Although living in a world that seems remote in time and place, Jane Austen’s characters have experiences and emotions that are familiar to us. They misjudge people based on appearances, they’re embarrassed by their parents, they flirt and they fall in love. Her characters face social restrictions that can be translated into any environment, from a California high school in Clueless to an interracial romance in Bride and Prejudice. The critical and commercial success of the numerous recent film and television adaptations of Jane Austen’s novels, including nine of Pride and Prejudice, testifies to her timeless and universal appeal. Yet they fail to fully capture the genius of her writing. She was a great writer, a sharp wit and a wonderful satirist.

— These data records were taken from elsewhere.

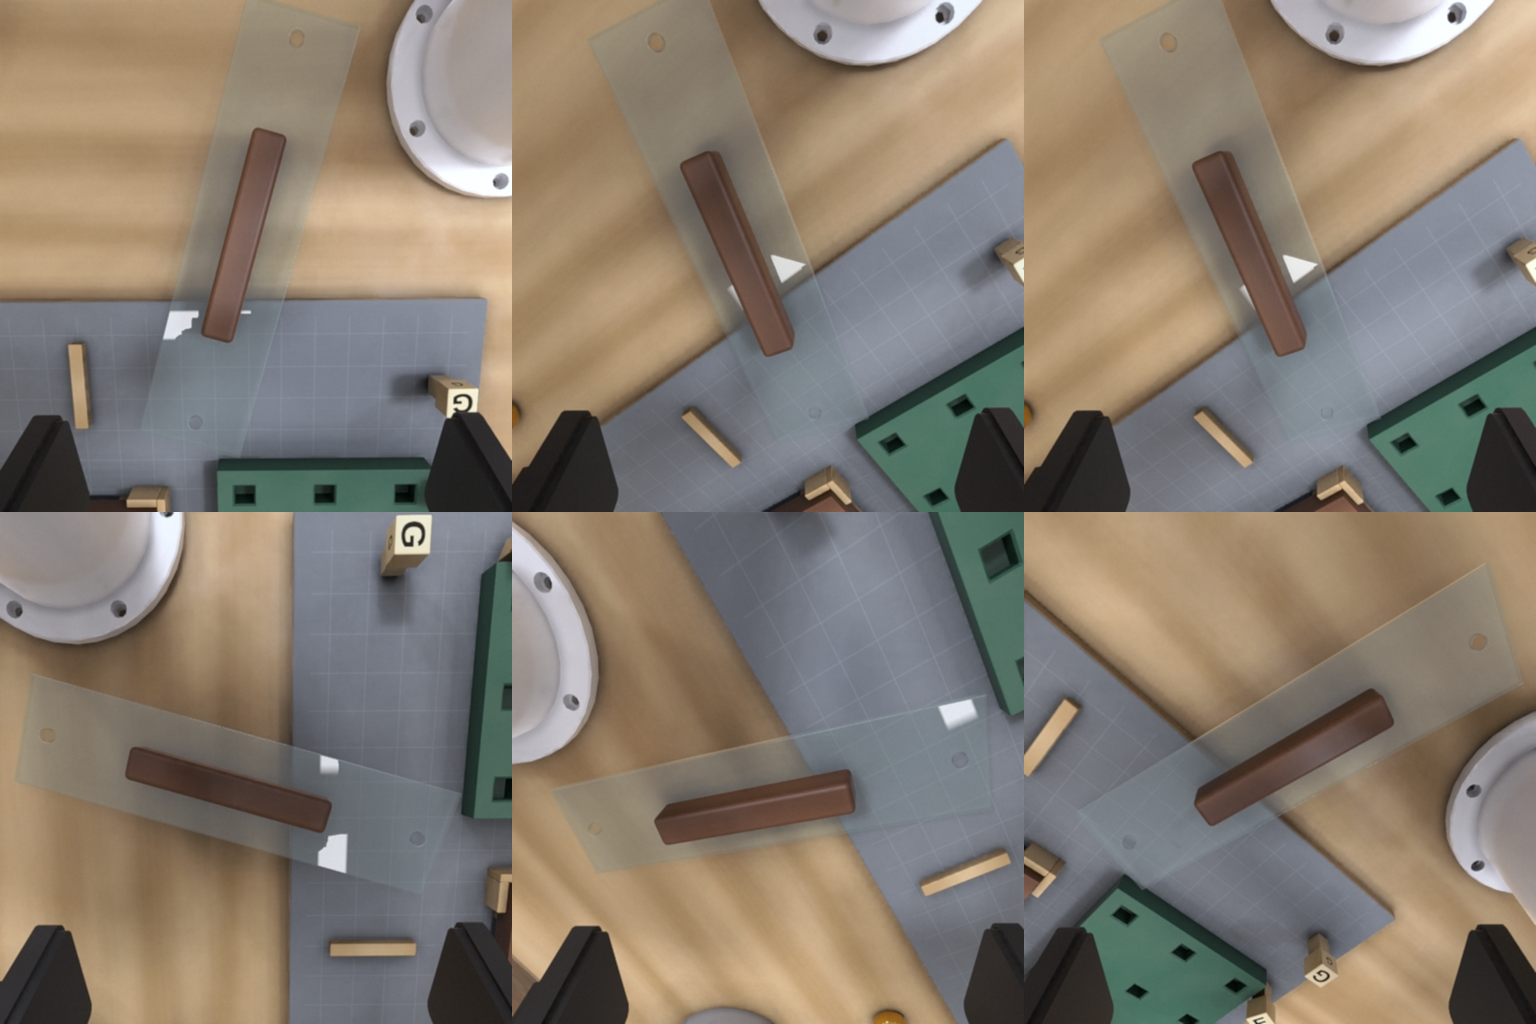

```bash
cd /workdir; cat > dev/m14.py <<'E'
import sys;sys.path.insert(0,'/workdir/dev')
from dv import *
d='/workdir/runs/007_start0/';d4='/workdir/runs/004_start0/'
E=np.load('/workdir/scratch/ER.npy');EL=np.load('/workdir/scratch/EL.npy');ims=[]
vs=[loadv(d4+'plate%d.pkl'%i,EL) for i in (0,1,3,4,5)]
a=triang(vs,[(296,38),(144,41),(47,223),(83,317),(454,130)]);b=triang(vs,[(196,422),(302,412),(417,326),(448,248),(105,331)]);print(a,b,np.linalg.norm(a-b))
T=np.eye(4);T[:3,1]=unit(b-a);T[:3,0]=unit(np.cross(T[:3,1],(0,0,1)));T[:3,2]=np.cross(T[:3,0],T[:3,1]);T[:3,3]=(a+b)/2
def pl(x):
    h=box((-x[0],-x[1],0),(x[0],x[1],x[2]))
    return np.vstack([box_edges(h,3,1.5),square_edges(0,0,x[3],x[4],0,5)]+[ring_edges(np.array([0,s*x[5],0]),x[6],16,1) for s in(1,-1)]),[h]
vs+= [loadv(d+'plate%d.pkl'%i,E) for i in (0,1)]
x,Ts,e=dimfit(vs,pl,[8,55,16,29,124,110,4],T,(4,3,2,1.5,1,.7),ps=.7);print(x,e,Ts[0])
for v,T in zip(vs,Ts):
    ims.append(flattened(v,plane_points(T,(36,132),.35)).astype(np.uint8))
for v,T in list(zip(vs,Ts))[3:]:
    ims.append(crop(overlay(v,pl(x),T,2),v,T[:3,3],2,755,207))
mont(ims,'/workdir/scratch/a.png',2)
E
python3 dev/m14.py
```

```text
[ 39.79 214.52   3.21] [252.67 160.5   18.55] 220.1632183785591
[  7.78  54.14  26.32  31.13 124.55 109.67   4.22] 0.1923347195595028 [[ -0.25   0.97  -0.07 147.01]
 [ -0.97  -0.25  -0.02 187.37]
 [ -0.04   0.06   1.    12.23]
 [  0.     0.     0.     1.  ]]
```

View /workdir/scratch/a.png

Takeoffs of Austen’s work, such as Helen Fielding’s Bridget Jones’s Diary and Clueless, have been huge successes. A number of sequels to Pride and Prejudice have been written such as Lady Catherine’s Necklace by Joan Aiken; Mr. Darcy’s Daughters by Elizabeth Aston; and Pemberley: or Pride and Prejudice Continued by Emma Tennant. Other novels such as Karen Joy Fowler’s The Jane Austen Book Club and Kate Fenton’s Vanity and Vexation: A Novel of Pride and Prejudice have contemporary settings using Austen’s characters or plots.
In The Eye of the Story, Eudora Welty wrote that Austen’s novels withstand time because “they pertain not to the outside world but to the interior, to what goes on perpetually in the mind and heart.” Perhaps, for these reasons, Austen’s work continues to fascinate, entertain and inspire us.